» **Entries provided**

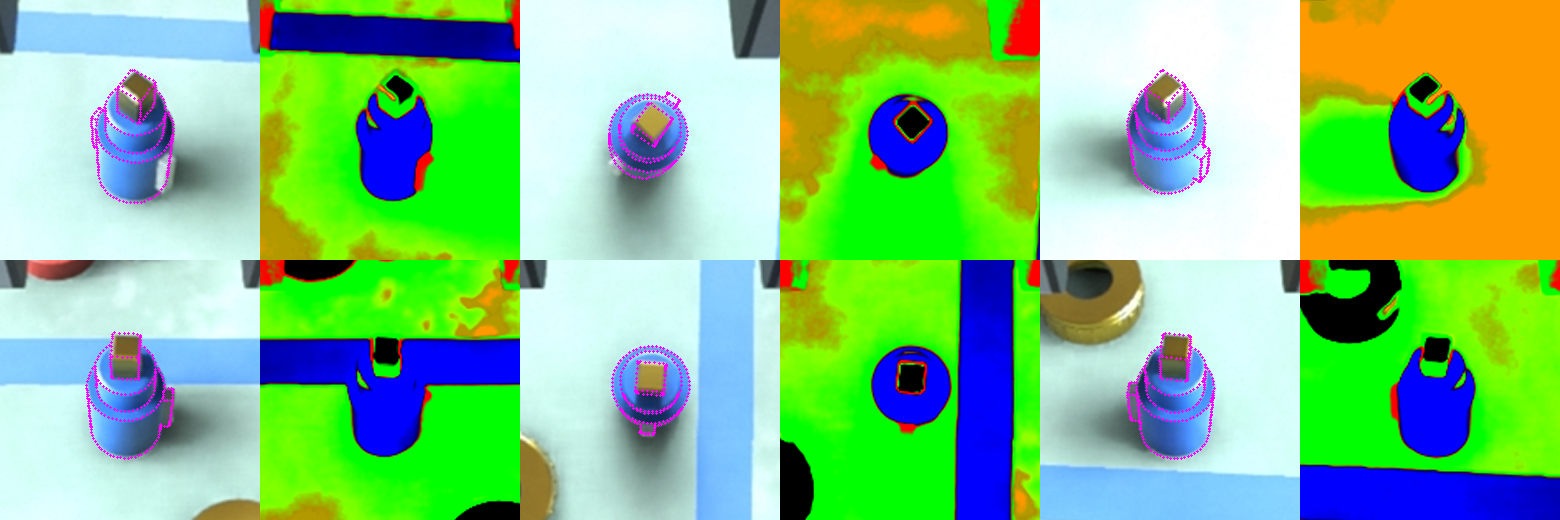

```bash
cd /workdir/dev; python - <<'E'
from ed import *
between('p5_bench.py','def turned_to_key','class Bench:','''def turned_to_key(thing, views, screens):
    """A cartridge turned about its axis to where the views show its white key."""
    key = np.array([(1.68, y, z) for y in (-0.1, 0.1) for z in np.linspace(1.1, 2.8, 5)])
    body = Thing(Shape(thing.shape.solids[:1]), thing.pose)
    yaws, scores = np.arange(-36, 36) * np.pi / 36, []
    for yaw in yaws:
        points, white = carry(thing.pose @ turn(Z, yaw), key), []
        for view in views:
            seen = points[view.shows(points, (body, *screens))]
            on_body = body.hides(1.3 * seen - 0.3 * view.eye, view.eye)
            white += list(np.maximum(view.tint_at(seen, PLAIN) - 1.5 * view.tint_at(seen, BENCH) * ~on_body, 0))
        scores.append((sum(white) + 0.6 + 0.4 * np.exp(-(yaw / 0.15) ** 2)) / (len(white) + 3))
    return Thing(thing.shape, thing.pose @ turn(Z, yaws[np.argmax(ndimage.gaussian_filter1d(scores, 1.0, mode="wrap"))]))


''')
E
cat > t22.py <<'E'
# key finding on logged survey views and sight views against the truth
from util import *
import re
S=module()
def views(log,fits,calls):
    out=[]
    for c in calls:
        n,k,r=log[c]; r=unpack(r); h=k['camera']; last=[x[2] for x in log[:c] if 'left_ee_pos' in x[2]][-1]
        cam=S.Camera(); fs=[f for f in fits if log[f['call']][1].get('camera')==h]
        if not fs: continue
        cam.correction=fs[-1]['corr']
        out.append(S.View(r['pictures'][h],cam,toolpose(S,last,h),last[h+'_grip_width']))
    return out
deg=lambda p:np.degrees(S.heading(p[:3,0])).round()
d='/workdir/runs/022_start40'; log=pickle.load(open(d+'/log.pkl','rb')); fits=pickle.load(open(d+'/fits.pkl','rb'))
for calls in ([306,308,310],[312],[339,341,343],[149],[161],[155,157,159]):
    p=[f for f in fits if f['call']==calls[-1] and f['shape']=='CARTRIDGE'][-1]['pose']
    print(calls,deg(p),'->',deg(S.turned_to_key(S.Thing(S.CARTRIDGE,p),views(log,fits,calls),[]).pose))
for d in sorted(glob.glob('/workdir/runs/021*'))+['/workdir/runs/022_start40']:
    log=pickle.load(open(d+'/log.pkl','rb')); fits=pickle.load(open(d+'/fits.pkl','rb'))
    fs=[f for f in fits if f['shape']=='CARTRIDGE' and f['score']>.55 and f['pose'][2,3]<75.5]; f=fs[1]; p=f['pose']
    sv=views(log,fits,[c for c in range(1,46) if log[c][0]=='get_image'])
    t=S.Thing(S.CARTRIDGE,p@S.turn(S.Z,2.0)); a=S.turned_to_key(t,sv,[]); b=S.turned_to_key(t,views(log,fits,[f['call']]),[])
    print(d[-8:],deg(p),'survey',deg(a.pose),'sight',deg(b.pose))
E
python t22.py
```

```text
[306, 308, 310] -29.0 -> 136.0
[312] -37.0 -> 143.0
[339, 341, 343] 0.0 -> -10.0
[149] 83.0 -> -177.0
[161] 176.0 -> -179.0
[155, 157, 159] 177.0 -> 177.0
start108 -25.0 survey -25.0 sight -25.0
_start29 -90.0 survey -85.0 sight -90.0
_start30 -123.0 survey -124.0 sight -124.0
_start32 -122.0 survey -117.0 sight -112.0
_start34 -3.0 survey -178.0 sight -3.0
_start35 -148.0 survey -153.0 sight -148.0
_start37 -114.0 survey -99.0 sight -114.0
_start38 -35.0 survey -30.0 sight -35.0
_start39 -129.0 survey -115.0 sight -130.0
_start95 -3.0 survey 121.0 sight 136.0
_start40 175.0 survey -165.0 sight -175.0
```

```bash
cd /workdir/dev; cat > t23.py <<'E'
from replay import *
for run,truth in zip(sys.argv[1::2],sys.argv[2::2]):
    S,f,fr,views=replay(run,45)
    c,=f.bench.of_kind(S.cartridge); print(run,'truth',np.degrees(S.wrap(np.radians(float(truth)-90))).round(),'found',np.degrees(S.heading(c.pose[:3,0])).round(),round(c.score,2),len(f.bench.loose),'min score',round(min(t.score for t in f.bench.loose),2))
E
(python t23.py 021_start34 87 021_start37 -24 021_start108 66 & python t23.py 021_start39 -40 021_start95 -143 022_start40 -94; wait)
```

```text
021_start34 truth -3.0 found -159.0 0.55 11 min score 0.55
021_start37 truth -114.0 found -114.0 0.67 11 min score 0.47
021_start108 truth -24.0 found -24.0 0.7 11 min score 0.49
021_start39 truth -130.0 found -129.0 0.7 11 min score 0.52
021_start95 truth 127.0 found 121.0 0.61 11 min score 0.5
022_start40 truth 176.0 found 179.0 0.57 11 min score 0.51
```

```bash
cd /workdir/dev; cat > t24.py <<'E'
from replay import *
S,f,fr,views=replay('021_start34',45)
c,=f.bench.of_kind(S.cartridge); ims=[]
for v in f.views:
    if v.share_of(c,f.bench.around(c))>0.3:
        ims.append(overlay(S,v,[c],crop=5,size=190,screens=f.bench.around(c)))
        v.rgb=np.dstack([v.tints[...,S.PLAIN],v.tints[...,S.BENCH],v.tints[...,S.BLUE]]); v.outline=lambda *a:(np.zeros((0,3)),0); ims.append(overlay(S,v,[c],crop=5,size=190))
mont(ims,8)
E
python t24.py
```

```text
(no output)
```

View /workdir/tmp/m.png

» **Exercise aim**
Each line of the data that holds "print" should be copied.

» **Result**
    print(calls,deg(p),'->',deg(S.turned_to_key(S.Thing(S.CARTRIDGE,p),views(log,fits,calls),[]).pose))
    print(d[-8:],deg(p),'survey',deg(a.pose),'sight',deg(b.pose))
    c,=f.bench.of_kind(S.cartridge); print(run,'truth',np.degrees(S.wrap(np.radians(float(truth)-90))).round(),'found',np.degrees(S.heading(c.pose[:3,0])).round(),round(c.score,2),len(f.bench.loose),'min score',round(min(t.score for t in f.bench.loose),2))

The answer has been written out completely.